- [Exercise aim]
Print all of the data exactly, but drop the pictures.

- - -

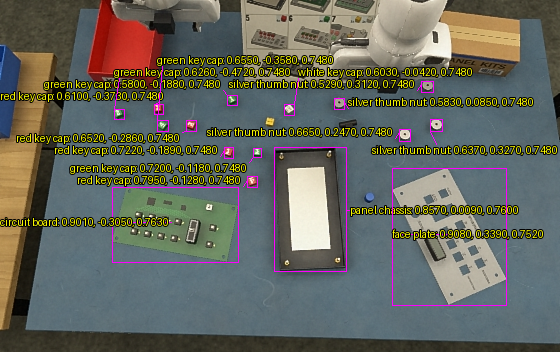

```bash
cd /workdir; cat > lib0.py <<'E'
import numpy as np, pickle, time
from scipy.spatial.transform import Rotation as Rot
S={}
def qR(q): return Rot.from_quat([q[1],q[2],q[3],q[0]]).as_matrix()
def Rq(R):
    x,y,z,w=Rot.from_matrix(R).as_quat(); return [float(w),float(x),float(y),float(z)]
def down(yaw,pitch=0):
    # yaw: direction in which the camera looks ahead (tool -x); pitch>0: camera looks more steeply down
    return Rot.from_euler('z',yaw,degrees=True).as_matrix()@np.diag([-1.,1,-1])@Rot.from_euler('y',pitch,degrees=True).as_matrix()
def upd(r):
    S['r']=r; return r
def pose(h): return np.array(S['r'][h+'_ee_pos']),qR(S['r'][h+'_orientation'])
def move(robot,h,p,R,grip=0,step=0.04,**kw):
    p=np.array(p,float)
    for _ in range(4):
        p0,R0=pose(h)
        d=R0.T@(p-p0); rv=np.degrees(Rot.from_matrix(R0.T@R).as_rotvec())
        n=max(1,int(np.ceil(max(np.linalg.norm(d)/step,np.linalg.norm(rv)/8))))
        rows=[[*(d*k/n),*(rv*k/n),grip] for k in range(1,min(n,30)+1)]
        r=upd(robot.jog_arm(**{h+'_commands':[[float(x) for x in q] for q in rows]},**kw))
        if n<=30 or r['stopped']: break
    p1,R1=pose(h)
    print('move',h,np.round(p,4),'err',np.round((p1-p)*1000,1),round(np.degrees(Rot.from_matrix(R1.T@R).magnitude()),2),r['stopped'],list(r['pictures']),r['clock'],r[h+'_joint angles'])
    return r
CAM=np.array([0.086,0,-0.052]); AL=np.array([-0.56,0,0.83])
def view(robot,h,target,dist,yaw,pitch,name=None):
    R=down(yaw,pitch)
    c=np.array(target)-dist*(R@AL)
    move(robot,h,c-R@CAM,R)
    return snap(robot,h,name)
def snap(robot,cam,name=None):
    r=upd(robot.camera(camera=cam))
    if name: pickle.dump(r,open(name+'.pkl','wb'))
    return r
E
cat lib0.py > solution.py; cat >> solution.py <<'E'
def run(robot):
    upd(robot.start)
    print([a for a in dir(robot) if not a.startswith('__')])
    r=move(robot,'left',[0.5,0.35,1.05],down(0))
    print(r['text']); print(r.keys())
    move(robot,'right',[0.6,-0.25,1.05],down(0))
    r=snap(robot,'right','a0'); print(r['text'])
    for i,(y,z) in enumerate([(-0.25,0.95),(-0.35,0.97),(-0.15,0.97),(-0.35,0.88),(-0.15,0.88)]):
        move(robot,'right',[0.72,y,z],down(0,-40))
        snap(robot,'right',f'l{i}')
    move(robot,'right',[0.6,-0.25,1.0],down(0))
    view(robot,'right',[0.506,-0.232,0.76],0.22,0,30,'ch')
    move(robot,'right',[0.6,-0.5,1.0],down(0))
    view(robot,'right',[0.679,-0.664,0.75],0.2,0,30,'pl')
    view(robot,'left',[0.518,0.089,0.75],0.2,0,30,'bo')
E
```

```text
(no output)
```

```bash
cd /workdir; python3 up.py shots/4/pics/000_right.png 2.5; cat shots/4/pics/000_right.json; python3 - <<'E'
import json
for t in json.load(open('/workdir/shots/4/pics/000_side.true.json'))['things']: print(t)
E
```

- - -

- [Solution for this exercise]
```bash
cd /workdir; cat > lib0.py <<'E'
import numpy as np, pickle, time
from scipy.spatial.transform import Rotation as Rot
S={}
def qR(q): return Rot.from_quat([q[1],q[2],q[3],q[0]]).as_matrix()
def Rq(R):
    x,y,z,w=Rot.from_matrix(R).as_quat(); return [float(w),float(x),float(y),float(z)]
def down(yaw,pitch=0):
    # yaw: direction in which the camera looks ahead (tool -x); pitch>0: camera looks more steeply down
    return Rot.from_euler('z',yaw,degrees=True).as_matrix()@np.diag([-1.,1,-1])@Rot.from_euler('y',pitch,degrees=True).as_matrix()
def upd(r):
    S['r']=r; return r
def pose(h): return np.array(S['r'][h+'_ee_pos']),qR(S['r'][h+'_orientation'])
def move(robot,h,p,R,grip=0,step=0.04,**kw):
    p=np.array(p,float)
    for _ in range(4):
        p0,R0=pose(h)
        d=R0.T@(p-p0); rv=np.degrees(Rot.from_matrix(R0.T@R).as_rotvec())
        n=max(1,int(np.ceil(max(np.linalg.norm(d)/step,np.linalg.norm(rv)/8))))
        rows=[[*(d*k/n),*(rv*k/n),grip] for k in range(1,min(n,30)+1)]
        r=upd(robot.jog_arm(**{h+'_commands':[[float(x) for x in q] for q in rows]},**kw))
        if n<=30 or r['stopped']: break
    p1,R1=pose(h)
    print('move',h,np.round(p,4),'err',np.round((p1-p)*1000,1),round(np.degrees(Rot.from_matrix(R1.T@R).magnitude()),2),r['stopped'],list(r['pictures']),r['clock'],r[h+'_joint angles'])
    return r
CAM=np.array([0.086,0,-0.052]); AL=np.array([-0.56,0,0.83])
def view(robot,h,target,dist,yaw,pitch,name=None):
    R=down(yaw,pitch)
    c=np.array(target)-dist*(R@AL)
    move(robot,h,c-R@CAM,R)
    return snap(robot,h,name)
def snap(robot,cam,name=None):
    r=upd(robot.camera(camera=cam))
    if name: pickle.dump(r,open(name+'.pkl','wb'))
    return r
E
cat lib0.py > solution.py; cat >> solution.py <<'E'
def run(robot):
    upd(robot.start)
    print([a for a in dir(robot) if not a.startswith('__')])
    r=move(robot,'left',[0.5,0.35,1.05],down(0))
    print(r['text']); print(r.keys())
    move(robot,'right',[0.6,-0.25,1.05],down(0))
    r=snap(robot,'right','a0'); print(r['text'])
    for i,(y,z) in enumerate([(-0.25,0.95),(-0.35,0.97),(-0.15,0.97),(-0.35,0.88),(-0.15,0.88)]):
        move(robot,'right',[0.72,y,z],down(0,-40))
        snap(robot,'right',f'l{i}')
    move(robot,'right',[0.6,-0.25,1.0],down(0))
    view(robot,'right',[0.506,-0.232,0.76],0.22,0,30,'ch')
    move(robot,'right',[0.6,-0.5,1.0],down(0))
    view(robot,'right',[0.679,-0.664,0.75],0.2,0,30,'pl')
    view(robot,'left',[0.518,0.089,0.75],0.2,0,30,'bo')
E
```

```text
(no output)
```

```bash
cd /workdir; python3 up.py shots/4/pics/000_right.png 2.5; cat shots/4/pics/000_right.json; python3 - <<'E'
import json
for t in json.load(open('/workdir/shots/4/pics/000_side.true.json'))['things']: print(t)
E
```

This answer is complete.